Om Martin memandu diskusi dengan kepiawaian seorangEmpu sekaligus Diplomat ulung. Saya tak pernah menduga bahwa diskusi antarorang yang baru saja saling kenal dapat demikian hidup. Seorang Om saya pernah berkata begini. Orang yang paling tidak menarik sebagai lawan bicara adalah Guru, dokter dan pendeta. Mengapa? Karena mereka terbiasa berbicara one way, apakah ketika mengajar, memberi advis kepada pasien dan ketika berkhotbah.

Pendapat itu tidak berlaku pada Om Martin. Ia sama sabarnya ketika mendengar mau pun ketika melontarkan pemikirannya. Ia memberikan kesempatan yang sama kepada semua orang. Ia juga dengan cepat mendeteksi seseorang sedang benar-benar menjabarkan pemikiran atau sekadar memamerkan pengetahuan dan keahlian.

Karena itu pula diskusi sore itu dengan cepat mengerucut kepada upaya untuk merumuskan
langkah-langkah. Salah satu pertanyaan Om Martin yang benar-benar menggelitik saya di kopdar itu adalah, bila kita-kita peserta kopdar ingin berbuat sesuatu untuk GKPS dan Simalungun, dimanakah kita duduk, dan dimana alamat yang kita tuju. (Benar begitu, Om Martin?)

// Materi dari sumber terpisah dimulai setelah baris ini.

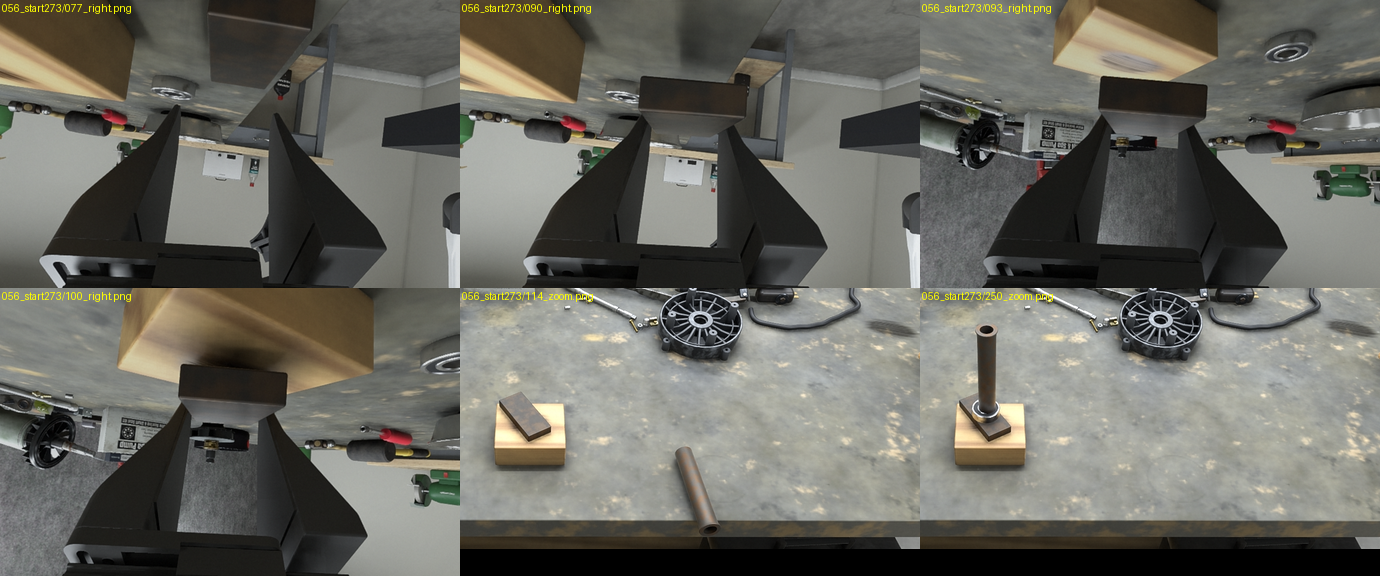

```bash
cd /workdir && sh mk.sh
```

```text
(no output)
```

Saya kira pertanyaan itu tidak hanya akan bisa dibahas dalam satu kopdar. Tetapi dalam satu kopdar itu pun sebetulnya orang sudah mulai berpikir dan menemukan jawaban atas pertanyaan itu. Mungkin jawabannya tidak tunggal, Mungkin pula tidak semua orang kelak harus berada dalam satu biduk untuk mewujudkannya. Tetapi buat saya pribadi, Om Martin telah menakhodai diskusi
itu dengan baik. Terimakasih Om Martin.


Setelah itu saya beberapa kali masih saling bertukar sapa lewat SMS dengan beliau. Sebuah kado Tahun barunya yang tak pernah saya lupa, adalah sebuah pesan SMS mengucapkan Selamat Tahun Baru dengan imbuhan, agar sudilah saya membaca tulisannya di Harian Kompas. Dan saya benar-benar membacanya. Tentang Natal sebagai awal melakukan langkah-langkah sederhana, yang kecil, untuk tujuan-tujuan yang besar.

Makin pula saya ingin tahu tentang dia. Makin saya ingin mencari apa yang bisa dibanggakan orang Simalungun darinya, kalau memang ada. Dan makin pula saya ingin menemukan apa yang dapat saya pelajari dari dia. MLS, Si Manusia Pasca.

MENGAPA SAYA MENYEBUT MARTIN LUKITO SINAGA SEBAGAI MANUSIA PASCA?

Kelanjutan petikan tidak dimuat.